Charles Bettelheim
Face às confusões que
durante muito tempo existiram, e que ainda não desapareceram, é preciso lembrar
que a ditadura do proletariado tem essencialmente como efeito permitir o
estabelecimento de determinadas das condições políticas requeridas para que os produtores
diretos possam dominar coletivamente, quer dizer, à escala social, os seus
meios de produção e as suas condições de existência. É preciso lembrar também
que este domínio não é de modo algum assegurado apenas pela estatização dos
meios de produção e pela «planificação econômica». O que comanda este domínio,
que só se adquire através de uma longa luta de classes, é antes de mais, mas
não unicamente, a detenção do poder pelos produtores. Pode recordar-se aqui o
que Lenine escrevia em 1917:
«A questão do poder é
certamente a questão mais importante de qualquer revolução. Qual é a classe que
detém o poder?
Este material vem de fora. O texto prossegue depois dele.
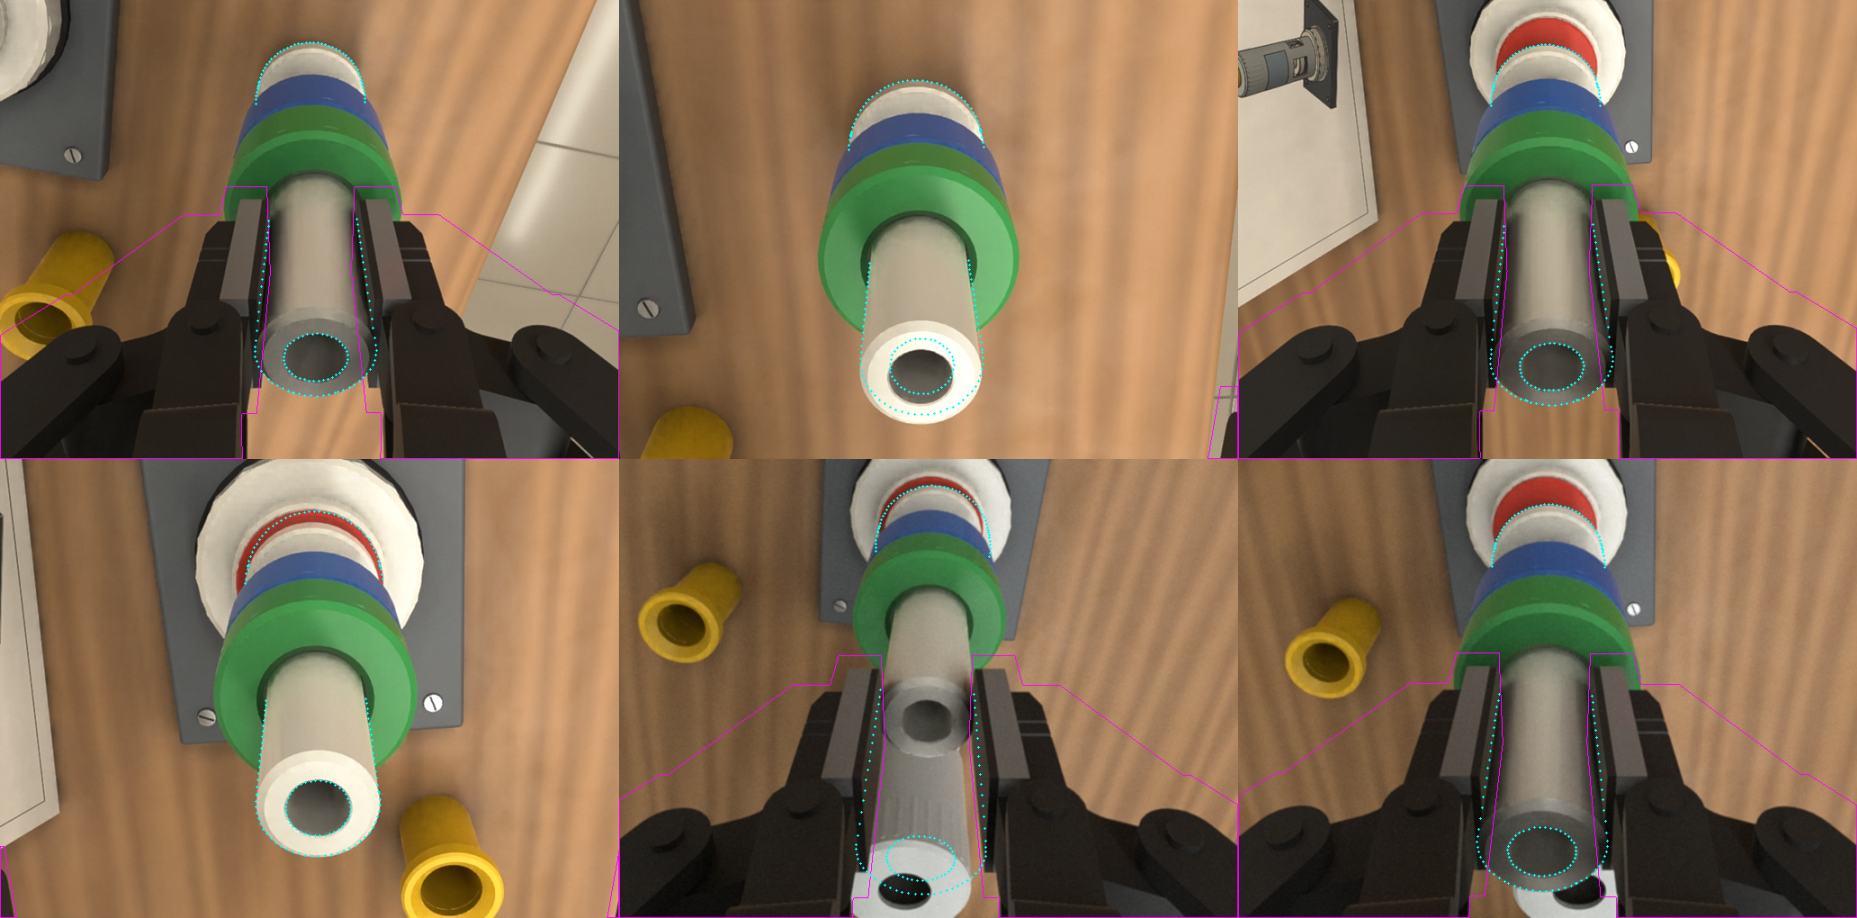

Este é o fundo do problema... a questão do poder não pode ser
iludida nem relegada para último plano... é a questão fundamental, aquela que
determina todo o desenvolvimento da revolução, a sua política externa e
interna.»(1)
O domínio dos
trabalhadores sobre as suas condições de existência exige, antes de mais nada,
que o antigo aparelho de Estado seja destruído e substituído por um aparelho
radicalmente diferente. Se o novo aparelho de Estado é semelhante, no
essencial, ao antigo, só poderá assegurar a reprodução das mesmas relações
sociais.
O conteúdo fundamental
da diferença entre um aparelho de Estado proletário e um aparelho de Estado
burguês é a não-separação do aparelho de Estado proletário em relação às
massas, a sua subordinação a estas, portanto, o desaparecimento daquilo a que
Lenine chamava «um Estado no sentido próprio»(2) e a sua substituição pelo
«proletariado organizado em classe dominante».(3)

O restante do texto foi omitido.